So the upcoming November election is top of mind for owners and workers throughout the industry. While many are more concerned with staying afloat in the week ahead than with policy that won’t take shape until January, members of the field are certainly keeping an eye on which administration—and which local lawmakers—will be controlling their fates in four months’ time.

This story is part of a special report examining what’s at stake for a wide range of industries—and for many workers—in this year’s election.

From takeout-only storefronts to fine-dining establishments, the single universal requirement of eating at a restaurant—that, to consume your food, you need to remove your face mask—has made the industry’s reopening during the coronavirus pandemic especially fraught. With restrictions on indoor dining capacity and colder weather in many parts of the country soon to make outdoor dining—thought to be a less likely setting for transmission of COVID-19—less appealing, getting these businesses through the upcoming months is more important to operators than ever.
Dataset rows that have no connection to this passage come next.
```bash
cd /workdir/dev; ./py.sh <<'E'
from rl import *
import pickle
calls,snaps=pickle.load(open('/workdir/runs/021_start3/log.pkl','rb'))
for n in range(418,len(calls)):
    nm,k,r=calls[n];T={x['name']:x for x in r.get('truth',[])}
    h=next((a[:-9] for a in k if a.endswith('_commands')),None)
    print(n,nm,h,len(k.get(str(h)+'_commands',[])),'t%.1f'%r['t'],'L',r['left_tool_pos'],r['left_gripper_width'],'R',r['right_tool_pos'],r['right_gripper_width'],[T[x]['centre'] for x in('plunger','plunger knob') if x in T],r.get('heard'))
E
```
These restaurant industry professionals—from Top Chef judge and restaurateur Tom Colicchio to the owner of a business shuttered by the coronavirus pandemic—told Fortune which issues are most important to them this election cycle.

Economic relief

The top priority for many throughout the restaurant industry is the urgent need for economic relief. One in four unemployed workers since the beginning of the coronavirus pandemic in the United States have been restaurant workers, according to the Independent Restaurant Coalition.

The group, formed to protect the interests of independent owners in the industry, is lobbying for the Restaurants Act, which would provide $120 billion in relief for the industry. Advocates are calling for that legislation in addition to the Paycheck Protection Program, which was available to all sorts of businesses.

The bill is endorsed by operators at all levels of the industry, from mom-and-pop shops up to representatives of national chain establishments. “We’re comfortable asking for special treatment,” says Sean Kennedy, executive vice president for public affairs for the National Restaurant Association, “because we are uniquely affected.”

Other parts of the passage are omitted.